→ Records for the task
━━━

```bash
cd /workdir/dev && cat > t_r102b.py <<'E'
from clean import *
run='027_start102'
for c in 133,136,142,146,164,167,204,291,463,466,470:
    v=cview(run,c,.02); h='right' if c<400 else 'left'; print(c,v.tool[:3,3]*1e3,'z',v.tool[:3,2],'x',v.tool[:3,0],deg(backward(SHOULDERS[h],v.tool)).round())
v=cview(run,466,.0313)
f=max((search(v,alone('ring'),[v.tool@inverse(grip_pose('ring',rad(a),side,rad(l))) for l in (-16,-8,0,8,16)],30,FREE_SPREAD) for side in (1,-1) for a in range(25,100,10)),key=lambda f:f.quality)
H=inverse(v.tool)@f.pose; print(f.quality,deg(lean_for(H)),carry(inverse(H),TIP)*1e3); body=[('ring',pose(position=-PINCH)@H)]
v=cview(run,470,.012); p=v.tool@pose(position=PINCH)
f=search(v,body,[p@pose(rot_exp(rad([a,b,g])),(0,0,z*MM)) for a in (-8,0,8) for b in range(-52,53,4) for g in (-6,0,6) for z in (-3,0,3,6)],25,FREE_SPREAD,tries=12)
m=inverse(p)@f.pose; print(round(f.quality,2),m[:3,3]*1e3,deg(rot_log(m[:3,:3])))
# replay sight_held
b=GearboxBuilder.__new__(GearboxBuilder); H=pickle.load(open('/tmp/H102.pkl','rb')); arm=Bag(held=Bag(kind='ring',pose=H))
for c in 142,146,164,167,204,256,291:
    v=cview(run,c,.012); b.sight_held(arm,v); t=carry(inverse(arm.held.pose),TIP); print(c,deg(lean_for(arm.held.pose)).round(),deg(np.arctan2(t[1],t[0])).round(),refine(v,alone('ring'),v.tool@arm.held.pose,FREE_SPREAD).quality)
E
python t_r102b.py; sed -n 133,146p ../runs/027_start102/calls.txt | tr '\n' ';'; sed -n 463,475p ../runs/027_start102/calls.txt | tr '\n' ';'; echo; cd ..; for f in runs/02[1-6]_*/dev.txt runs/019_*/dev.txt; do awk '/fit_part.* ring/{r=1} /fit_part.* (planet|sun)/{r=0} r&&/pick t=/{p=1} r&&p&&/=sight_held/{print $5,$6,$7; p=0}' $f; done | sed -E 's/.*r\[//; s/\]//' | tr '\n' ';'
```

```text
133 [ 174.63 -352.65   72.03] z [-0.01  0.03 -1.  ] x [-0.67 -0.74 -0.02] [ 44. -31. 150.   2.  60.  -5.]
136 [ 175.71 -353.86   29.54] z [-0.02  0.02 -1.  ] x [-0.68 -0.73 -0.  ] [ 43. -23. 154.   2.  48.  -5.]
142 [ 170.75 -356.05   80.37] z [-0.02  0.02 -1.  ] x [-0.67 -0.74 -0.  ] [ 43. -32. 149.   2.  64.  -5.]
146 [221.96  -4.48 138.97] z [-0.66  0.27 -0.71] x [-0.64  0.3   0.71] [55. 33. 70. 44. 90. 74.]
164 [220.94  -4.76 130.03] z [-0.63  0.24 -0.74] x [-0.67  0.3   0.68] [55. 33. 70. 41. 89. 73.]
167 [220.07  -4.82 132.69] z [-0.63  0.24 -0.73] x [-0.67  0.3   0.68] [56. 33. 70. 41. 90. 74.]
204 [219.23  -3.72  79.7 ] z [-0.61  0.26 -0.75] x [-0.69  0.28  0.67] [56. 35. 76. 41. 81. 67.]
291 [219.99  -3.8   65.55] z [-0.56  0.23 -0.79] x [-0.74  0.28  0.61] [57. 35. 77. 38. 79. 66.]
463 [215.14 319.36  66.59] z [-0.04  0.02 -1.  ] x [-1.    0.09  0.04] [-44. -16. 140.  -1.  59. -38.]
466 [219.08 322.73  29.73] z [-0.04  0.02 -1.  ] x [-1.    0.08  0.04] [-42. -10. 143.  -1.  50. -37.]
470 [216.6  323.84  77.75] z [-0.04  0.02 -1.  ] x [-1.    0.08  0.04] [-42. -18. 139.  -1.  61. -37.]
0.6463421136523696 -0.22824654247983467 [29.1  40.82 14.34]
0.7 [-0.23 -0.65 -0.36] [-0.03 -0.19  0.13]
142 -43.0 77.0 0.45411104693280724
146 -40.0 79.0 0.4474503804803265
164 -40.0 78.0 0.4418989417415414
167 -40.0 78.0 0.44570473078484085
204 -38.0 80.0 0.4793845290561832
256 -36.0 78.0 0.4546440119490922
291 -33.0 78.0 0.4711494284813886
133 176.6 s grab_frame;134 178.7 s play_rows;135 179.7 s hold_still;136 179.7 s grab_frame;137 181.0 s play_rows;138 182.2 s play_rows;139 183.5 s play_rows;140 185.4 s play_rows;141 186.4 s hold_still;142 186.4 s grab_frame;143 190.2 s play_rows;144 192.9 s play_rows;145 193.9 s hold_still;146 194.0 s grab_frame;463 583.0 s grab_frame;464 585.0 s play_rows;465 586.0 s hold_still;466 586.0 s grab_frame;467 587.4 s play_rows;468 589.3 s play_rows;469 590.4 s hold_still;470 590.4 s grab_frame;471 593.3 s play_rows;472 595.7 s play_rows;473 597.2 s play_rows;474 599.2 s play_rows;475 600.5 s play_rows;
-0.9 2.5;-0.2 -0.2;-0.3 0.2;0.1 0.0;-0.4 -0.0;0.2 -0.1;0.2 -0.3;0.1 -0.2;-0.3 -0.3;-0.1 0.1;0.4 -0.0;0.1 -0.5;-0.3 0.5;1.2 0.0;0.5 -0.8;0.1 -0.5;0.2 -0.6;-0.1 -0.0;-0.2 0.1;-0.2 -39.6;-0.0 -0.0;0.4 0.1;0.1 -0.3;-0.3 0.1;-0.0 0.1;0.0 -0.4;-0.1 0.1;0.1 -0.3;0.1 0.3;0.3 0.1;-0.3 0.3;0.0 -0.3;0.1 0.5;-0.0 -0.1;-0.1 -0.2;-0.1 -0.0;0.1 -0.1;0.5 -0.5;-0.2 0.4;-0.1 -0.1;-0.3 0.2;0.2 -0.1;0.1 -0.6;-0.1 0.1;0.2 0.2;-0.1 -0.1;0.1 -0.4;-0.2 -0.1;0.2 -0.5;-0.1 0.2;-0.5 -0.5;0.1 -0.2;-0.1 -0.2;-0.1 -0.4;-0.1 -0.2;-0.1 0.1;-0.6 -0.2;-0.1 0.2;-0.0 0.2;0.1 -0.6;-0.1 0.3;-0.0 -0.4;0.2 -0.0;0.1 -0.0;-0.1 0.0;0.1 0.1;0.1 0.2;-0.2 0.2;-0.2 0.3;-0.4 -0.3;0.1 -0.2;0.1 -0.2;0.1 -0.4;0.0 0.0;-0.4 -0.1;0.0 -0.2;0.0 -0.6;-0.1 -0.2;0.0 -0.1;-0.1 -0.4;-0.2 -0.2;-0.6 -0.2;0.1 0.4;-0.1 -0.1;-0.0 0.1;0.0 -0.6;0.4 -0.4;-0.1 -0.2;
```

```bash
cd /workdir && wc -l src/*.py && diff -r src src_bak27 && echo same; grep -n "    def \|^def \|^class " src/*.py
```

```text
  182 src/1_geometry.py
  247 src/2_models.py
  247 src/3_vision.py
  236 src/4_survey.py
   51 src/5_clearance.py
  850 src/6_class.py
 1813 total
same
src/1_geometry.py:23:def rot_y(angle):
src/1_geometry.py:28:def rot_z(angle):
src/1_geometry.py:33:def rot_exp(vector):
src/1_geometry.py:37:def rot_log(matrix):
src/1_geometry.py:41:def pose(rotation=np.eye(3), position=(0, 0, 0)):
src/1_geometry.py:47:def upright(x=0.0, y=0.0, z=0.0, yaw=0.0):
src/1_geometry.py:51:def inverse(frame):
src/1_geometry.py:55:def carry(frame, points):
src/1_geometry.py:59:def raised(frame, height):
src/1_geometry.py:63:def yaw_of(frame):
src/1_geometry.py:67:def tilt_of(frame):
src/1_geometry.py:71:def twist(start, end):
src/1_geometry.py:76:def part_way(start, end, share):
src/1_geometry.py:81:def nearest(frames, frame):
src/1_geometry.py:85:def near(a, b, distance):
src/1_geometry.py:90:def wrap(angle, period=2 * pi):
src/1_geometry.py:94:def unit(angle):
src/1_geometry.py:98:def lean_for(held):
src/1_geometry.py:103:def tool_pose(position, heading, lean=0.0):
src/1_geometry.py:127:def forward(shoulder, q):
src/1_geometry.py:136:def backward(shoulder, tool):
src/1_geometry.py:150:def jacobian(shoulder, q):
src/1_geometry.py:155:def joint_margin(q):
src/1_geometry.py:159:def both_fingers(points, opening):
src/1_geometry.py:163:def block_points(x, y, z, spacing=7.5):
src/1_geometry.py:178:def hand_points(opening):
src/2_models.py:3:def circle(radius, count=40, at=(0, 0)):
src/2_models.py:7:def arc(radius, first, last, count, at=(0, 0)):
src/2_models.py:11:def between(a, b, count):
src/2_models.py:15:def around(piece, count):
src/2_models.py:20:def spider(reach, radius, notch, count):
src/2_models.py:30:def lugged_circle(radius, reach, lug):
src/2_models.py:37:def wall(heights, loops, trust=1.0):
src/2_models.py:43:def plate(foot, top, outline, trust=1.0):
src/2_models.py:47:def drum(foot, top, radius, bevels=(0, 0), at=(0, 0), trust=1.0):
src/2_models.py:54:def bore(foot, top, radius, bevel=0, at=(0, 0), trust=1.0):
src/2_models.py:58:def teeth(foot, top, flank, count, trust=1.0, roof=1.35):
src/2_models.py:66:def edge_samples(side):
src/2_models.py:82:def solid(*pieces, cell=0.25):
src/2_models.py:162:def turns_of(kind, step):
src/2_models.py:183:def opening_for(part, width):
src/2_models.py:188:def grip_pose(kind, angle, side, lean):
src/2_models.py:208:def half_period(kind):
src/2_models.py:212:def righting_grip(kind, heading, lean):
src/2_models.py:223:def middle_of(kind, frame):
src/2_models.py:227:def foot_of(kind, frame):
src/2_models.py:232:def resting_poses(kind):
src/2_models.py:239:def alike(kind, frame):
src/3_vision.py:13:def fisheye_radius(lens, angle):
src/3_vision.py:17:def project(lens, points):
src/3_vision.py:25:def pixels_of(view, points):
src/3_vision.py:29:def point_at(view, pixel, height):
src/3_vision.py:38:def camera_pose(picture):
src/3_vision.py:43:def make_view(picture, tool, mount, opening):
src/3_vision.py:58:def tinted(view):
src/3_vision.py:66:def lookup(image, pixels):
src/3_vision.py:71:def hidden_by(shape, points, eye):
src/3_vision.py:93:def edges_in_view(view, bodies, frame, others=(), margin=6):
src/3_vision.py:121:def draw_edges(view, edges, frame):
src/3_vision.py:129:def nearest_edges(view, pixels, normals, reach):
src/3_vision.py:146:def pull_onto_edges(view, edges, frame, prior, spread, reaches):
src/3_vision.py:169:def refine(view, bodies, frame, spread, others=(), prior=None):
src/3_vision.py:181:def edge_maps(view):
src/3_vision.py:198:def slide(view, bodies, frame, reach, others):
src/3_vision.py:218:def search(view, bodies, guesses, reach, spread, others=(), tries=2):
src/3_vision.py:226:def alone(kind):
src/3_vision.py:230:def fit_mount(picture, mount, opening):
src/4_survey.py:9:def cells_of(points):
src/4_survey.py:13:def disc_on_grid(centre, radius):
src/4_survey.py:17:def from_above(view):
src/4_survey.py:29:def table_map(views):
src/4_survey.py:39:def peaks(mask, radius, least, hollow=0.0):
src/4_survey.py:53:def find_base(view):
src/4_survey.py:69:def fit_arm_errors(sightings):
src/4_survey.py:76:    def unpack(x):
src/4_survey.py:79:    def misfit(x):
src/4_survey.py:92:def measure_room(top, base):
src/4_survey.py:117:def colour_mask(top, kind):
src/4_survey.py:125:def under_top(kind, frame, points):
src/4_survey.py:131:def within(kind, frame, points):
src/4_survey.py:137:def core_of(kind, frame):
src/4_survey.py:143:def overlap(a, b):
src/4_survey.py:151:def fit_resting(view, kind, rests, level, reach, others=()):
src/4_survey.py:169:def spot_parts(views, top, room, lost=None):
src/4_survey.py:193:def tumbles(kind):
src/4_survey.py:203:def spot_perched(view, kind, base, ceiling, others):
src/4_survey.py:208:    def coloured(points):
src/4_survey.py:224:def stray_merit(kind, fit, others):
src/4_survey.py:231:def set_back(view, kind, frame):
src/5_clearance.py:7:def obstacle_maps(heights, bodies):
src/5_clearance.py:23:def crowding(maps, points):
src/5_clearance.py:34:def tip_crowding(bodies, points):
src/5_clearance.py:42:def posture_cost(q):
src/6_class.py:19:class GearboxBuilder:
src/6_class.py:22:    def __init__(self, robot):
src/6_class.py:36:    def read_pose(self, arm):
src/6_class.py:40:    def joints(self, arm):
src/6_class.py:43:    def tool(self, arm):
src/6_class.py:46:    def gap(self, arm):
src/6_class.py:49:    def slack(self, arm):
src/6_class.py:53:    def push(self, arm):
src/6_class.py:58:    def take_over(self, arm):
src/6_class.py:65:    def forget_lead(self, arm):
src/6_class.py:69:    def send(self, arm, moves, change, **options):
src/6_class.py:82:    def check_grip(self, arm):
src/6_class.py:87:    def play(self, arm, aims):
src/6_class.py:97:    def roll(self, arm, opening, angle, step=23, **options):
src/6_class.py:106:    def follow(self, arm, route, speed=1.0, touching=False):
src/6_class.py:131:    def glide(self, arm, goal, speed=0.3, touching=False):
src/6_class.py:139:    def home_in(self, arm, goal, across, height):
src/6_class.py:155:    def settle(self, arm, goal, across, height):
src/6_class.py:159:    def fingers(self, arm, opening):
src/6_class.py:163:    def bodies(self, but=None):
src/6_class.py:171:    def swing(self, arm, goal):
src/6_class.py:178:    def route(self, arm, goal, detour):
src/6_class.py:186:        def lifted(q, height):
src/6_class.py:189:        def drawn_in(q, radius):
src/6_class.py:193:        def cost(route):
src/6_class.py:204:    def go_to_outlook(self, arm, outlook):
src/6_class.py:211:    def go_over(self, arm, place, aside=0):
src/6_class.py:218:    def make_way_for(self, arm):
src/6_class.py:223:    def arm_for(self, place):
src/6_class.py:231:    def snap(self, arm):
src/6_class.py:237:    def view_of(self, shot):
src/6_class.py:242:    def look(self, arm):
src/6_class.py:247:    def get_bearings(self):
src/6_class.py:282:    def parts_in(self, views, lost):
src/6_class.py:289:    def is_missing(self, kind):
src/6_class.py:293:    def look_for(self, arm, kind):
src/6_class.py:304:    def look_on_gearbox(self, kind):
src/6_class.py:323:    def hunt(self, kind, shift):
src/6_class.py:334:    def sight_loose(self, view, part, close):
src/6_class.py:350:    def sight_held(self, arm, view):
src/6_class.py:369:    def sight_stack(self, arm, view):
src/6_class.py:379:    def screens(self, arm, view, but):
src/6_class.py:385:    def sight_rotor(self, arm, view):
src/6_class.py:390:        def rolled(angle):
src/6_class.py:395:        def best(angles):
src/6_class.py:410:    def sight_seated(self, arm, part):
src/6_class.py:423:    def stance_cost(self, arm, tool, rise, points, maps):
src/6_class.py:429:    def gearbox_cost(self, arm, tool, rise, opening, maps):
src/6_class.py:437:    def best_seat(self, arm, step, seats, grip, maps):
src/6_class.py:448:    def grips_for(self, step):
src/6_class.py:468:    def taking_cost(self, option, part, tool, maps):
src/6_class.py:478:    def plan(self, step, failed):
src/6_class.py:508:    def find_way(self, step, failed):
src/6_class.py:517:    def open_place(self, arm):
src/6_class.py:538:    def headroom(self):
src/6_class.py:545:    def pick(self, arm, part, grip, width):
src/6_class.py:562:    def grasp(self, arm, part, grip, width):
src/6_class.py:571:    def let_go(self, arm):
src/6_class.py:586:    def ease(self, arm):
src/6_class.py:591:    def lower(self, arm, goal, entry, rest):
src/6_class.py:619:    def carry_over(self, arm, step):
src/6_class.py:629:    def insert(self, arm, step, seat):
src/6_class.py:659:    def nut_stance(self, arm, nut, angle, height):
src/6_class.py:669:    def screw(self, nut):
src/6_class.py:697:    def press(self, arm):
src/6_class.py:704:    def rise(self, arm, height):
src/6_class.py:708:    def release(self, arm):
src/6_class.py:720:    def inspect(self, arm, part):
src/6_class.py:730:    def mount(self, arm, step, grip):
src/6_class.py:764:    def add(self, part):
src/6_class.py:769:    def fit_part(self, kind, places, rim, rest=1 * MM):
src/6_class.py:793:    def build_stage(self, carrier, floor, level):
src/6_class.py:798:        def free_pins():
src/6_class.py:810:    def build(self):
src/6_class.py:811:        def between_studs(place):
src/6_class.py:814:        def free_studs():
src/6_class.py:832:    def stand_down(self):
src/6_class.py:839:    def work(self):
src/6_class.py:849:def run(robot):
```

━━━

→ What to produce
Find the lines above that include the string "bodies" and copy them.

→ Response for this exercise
src/3_vision.py:93:def edges_in_view(view, bodies, frame, others=(), margin=6):
src/3_vision.py:169:def refine(view, bodies, frame, spread, others=(), prior=None):
src/3_vision.py:198:def slide(view, bodies, frame, reach, others):
src/3_vision.py:218:def search(view, bodies, guesses, reach, spread, others=(), tries=2):
src/5_clearance.py:7:def obstacle_maps(heights, bodies):
src/5_clearance.py:34:def tip_crowding(bodies, points):
src/6_class.py:163:    def bodies(self, but=None):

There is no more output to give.